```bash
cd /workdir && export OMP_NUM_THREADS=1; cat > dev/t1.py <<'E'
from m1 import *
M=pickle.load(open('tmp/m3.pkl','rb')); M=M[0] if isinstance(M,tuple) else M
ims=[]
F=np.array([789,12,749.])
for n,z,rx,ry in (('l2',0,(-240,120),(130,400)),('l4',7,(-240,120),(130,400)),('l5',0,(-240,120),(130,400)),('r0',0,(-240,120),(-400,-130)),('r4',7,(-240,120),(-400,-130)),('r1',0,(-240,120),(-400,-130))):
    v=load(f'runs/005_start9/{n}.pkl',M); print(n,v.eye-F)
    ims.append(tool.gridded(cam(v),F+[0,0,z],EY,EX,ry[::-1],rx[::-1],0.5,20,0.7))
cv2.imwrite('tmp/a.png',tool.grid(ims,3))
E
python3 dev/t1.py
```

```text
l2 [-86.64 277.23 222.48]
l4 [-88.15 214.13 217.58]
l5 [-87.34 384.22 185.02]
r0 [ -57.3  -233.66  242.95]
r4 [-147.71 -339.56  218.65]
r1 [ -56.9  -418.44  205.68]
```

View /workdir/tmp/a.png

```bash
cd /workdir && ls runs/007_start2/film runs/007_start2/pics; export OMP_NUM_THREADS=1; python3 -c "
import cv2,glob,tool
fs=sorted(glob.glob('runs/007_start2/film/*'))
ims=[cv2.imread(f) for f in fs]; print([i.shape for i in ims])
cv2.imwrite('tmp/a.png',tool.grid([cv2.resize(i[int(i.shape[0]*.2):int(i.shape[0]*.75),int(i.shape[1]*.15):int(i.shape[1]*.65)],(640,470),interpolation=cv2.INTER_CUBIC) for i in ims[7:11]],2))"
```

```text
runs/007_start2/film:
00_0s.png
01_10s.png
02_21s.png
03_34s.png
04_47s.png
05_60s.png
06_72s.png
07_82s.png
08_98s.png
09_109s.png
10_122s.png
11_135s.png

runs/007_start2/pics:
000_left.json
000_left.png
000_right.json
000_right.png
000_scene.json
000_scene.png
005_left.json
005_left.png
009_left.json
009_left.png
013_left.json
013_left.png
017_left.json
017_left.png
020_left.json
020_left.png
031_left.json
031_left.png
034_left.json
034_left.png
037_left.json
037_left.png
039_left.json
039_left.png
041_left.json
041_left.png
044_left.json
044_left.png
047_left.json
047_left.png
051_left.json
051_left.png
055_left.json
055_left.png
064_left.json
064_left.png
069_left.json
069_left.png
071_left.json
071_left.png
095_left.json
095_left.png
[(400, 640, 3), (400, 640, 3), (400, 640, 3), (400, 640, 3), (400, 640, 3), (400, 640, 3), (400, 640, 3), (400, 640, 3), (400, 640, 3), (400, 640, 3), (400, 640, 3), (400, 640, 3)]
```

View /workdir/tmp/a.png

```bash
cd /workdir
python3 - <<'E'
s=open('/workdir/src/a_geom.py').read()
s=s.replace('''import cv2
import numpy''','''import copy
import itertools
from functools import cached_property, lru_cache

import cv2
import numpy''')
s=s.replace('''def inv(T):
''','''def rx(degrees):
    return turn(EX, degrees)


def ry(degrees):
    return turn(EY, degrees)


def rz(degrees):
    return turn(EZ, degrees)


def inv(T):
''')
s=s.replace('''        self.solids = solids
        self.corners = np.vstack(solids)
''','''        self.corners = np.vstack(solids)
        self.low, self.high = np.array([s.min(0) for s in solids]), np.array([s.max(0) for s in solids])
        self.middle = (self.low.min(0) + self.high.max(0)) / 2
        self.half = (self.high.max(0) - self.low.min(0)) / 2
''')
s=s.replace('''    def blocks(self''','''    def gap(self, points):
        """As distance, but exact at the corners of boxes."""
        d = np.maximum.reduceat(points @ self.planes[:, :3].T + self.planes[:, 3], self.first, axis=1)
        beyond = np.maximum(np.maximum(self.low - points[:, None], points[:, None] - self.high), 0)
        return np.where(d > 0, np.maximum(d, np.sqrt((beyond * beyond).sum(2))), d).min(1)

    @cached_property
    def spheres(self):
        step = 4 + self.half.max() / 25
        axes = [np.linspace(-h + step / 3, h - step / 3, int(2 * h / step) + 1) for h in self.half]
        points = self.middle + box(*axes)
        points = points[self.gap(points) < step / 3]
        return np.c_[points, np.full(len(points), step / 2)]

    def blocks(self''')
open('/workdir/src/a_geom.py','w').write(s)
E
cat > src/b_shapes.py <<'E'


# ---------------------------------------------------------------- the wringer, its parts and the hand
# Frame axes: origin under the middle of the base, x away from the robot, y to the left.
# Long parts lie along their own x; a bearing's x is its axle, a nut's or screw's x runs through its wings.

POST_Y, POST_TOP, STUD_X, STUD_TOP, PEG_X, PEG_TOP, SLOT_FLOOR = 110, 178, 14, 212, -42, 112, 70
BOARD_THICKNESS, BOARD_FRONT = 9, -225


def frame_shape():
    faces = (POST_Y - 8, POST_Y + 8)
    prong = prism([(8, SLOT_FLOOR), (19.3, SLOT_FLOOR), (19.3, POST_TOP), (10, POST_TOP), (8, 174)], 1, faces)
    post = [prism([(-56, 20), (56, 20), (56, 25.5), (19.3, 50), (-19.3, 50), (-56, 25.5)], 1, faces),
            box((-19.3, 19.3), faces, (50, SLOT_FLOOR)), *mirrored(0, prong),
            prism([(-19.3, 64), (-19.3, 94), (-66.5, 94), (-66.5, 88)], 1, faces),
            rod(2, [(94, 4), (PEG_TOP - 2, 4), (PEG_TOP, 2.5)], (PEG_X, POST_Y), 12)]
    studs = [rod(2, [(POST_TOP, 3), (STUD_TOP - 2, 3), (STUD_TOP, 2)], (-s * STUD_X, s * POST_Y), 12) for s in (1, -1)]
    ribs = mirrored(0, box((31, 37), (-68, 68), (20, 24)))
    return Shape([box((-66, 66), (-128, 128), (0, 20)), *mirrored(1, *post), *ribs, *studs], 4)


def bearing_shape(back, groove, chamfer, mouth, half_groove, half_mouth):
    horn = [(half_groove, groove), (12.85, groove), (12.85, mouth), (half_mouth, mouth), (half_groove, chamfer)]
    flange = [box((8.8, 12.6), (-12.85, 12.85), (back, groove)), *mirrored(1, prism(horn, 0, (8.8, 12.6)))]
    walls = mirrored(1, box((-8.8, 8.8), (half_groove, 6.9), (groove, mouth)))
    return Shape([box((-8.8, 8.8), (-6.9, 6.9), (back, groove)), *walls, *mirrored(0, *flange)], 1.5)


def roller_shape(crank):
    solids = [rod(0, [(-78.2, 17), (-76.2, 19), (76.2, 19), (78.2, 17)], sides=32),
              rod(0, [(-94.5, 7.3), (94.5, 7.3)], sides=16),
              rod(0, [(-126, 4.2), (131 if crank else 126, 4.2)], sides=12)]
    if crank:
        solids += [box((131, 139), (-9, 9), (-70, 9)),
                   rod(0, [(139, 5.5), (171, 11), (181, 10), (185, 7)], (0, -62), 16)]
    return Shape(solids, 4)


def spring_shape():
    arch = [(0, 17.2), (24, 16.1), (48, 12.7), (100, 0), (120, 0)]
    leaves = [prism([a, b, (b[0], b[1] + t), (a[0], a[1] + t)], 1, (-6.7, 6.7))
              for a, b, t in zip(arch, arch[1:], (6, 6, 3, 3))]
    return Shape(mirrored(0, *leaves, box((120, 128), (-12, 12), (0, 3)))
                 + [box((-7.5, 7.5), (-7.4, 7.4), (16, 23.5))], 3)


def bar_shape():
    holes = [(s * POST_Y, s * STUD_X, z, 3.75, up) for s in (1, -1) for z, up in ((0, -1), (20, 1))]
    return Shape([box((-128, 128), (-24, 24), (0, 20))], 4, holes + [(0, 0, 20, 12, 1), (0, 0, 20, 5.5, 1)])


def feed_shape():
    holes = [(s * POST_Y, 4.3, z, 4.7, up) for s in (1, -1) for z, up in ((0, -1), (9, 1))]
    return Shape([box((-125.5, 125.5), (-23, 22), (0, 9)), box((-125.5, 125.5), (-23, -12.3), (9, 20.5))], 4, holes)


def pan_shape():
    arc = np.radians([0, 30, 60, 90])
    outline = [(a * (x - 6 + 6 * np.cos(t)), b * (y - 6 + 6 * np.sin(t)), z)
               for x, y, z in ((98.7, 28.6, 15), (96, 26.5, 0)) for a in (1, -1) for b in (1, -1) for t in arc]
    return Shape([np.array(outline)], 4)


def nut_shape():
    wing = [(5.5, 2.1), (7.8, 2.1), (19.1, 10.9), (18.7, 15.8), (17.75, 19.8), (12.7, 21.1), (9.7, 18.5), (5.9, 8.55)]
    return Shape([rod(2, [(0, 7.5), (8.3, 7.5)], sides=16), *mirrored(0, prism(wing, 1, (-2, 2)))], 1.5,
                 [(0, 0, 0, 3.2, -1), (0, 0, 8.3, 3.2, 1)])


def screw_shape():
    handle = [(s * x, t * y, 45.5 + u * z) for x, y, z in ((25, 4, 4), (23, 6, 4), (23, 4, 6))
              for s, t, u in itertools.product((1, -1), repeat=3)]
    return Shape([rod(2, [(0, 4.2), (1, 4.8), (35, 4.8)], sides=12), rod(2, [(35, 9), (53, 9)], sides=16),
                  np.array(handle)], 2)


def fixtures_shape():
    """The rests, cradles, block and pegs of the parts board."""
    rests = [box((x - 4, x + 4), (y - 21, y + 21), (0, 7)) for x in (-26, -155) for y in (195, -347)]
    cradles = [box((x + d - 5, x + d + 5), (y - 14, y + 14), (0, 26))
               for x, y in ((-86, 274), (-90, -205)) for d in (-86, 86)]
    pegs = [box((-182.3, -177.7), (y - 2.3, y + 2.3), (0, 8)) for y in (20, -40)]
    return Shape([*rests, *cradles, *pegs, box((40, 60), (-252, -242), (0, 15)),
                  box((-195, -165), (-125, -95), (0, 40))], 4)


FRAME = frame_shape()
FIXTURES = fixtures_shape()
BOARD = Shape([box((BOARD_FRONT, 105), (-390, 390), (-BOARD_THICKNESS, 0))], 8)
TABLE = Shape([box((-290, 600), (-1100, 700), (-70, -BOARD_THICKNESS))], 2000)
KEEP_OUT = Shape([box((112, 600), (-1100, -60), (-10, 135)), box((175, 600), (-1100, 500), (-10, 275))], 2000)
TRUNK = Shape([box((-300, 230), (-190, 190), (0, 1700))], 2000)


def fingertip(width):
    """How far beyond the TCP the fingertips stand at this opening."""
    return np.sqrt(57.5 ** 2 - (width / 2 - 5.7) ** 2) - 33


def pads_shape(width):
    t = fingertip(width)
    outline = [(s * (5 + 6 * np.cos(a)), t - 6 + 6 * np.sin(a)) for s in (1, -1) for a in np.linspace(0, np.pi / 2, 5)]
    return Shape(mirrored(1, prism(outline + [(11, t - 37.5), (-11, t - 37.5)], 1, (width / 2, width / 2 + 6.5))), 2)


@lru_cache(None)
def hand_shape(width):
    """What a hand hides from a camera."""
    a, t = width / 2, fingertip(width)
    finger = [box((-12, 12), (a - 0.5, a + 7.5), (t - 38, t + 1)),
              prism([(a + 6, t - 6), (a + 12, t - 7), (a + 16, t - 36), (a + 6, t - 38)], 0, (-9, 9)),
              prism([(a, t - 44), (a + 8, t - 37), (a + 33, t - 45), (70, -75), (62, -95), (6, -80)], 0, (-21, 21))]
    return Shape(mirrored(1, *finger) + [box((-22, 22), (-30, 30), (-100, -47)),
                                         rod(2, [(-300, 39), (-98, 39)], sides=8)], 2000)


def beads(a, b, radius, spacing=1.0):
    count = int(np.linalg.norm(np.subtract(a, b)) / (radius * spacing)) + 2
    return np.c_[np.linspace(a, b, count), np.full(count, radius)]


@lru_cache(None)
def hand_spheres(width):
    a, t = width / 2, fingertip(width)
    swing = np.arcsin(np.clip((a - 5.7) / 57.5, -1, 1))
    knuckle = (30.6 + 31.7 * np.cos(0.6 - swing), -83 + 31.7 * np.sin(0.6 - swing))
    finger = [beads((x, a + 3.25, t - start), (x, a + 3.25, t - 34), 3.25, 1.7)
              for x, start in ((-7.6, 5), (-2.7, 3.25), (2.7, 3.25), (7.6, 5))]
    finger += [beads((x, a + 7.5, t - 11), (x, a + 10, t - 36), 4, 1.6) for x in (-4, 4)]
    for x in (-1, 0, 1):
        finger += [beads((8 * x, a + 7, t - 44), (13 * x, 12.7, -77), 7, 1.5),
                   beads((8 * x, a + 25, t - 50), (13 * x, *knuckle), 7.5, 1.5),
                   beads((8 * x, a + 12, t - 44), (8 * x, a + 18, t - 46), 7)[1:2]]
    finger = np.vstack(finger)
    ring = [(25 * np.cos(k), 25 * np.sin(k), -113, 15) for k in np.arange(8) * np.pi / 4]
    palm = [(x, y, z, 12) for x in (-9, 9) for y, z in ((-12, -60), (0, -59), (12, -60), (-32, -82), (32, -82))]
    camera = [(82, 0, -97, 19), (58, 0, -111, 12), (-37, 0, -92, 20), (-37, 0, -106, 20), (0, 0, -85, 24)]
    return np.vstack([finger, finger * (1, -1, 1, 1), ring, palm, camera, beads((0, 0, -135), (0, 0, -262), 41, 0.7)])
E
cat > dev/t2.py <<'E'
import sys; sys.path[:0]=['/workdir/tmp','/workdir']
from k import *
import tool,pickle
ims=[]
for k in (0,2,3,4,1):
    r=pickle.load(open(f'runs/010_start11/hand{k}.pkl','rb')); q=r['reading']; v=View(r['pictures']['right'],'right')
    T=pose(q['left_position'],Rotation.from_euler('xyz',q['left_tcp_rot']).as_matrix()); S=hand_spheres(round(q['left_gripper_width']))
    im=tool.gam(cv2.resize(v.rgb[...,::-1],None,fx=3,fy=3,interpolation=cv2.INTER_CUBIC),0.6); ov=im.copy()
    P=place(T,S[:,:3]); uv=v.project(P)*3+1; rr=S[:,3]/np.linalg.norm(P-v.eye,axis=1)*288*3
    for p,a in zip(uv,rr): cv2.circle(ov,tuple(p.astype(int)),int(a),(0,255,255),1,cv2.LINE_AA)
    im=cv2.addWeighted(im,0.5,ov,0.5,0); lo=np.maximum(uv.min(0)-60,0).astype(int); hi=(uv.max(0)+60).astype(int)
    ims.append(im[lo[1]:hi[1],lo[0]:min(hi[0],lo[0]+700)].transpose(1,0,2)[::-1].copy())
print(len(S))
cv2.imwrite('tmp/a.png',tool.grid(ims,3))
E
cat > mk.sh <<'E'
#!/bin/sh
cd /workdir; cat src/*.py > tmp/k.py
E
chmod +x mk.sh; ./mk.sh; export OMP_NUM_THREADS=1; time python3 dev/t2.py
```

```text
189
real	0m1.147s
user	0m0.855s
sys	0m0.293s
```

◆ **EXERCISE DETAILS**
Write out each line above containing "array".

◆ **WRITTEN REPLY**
F=np.array([789,12,749.])
        self.low, self.high = np.array([s.min(0) for s in solids]), np.array([s.max(0) for s in solids])
    return Shape([np.array(outline)], 4)
                  np.array(handle)], 2)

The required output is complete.